Lo más llamativo de toda la galería era la ausencia de Alejandra. Jon hacía fotos de Mara y de nadie más. Fotografiaba lugares recoletos, vestigios de otra época, jardines en calma y fachadas de piedra. Espadañas, campanas con verdín, ermitas abandonadas, calles estrechas y zaguanes. Un recodo del Manzanares en su paso bajo un puente que no se distinguía bien en la foto. Posiblemente el puente del Rey, o el de Segovia. Un pato cruzando bajo el ojo del puente. Ese pato tenía el honor de ser el único ser vivo que salía en la colección de fotos del misántropo. Ese pato y Mara.
Sofía fue pasando las imágenes con una mueca muy seria.

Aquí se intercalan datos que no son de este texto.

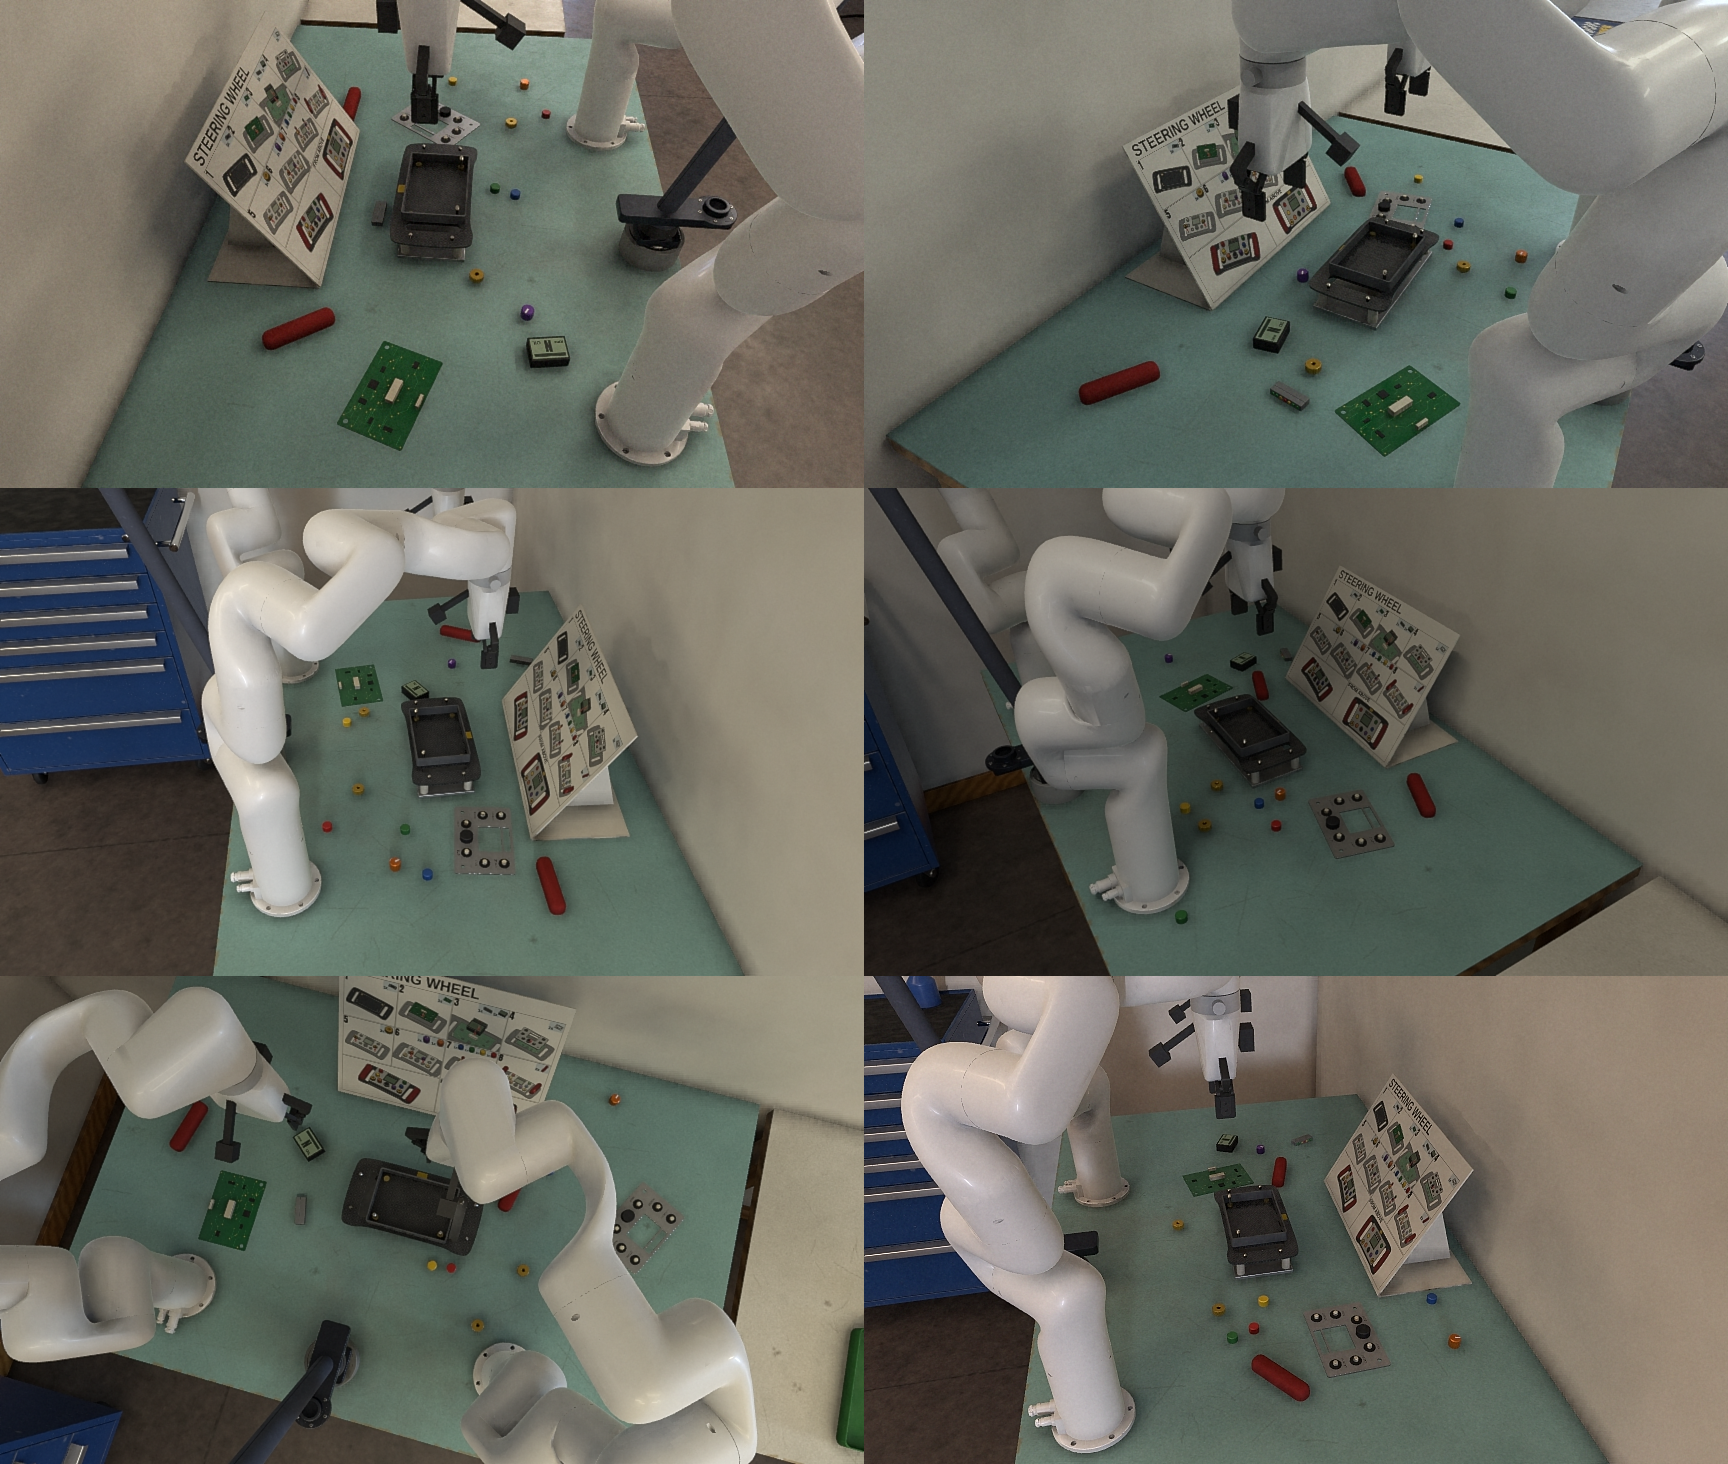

Cuando dio por terminada la inspección, se echó hacia atrás en la silla y se quedó mirando por la ventana unos segundos. Laura tenía ganas de comentarlo todo, pero dejó que Sofía se tomara un tiempito para reajustar el foco, como había hecho ella en el coche antes de volver a la Brigada. La niña fantasiosa que odiaba a su hermana por robarle al hombre que en puridad le pertenecía; la mentirosa compulsiva empeñada en que Jon la quería solo a ella; la amante piadosa que esperaba su momento porque era muy joven todavía… Las tres decían la verdad. Y, aun así, era difícil convertir en un testigo fiable a la lunática que bailaba sobre la lona azul de la piscina.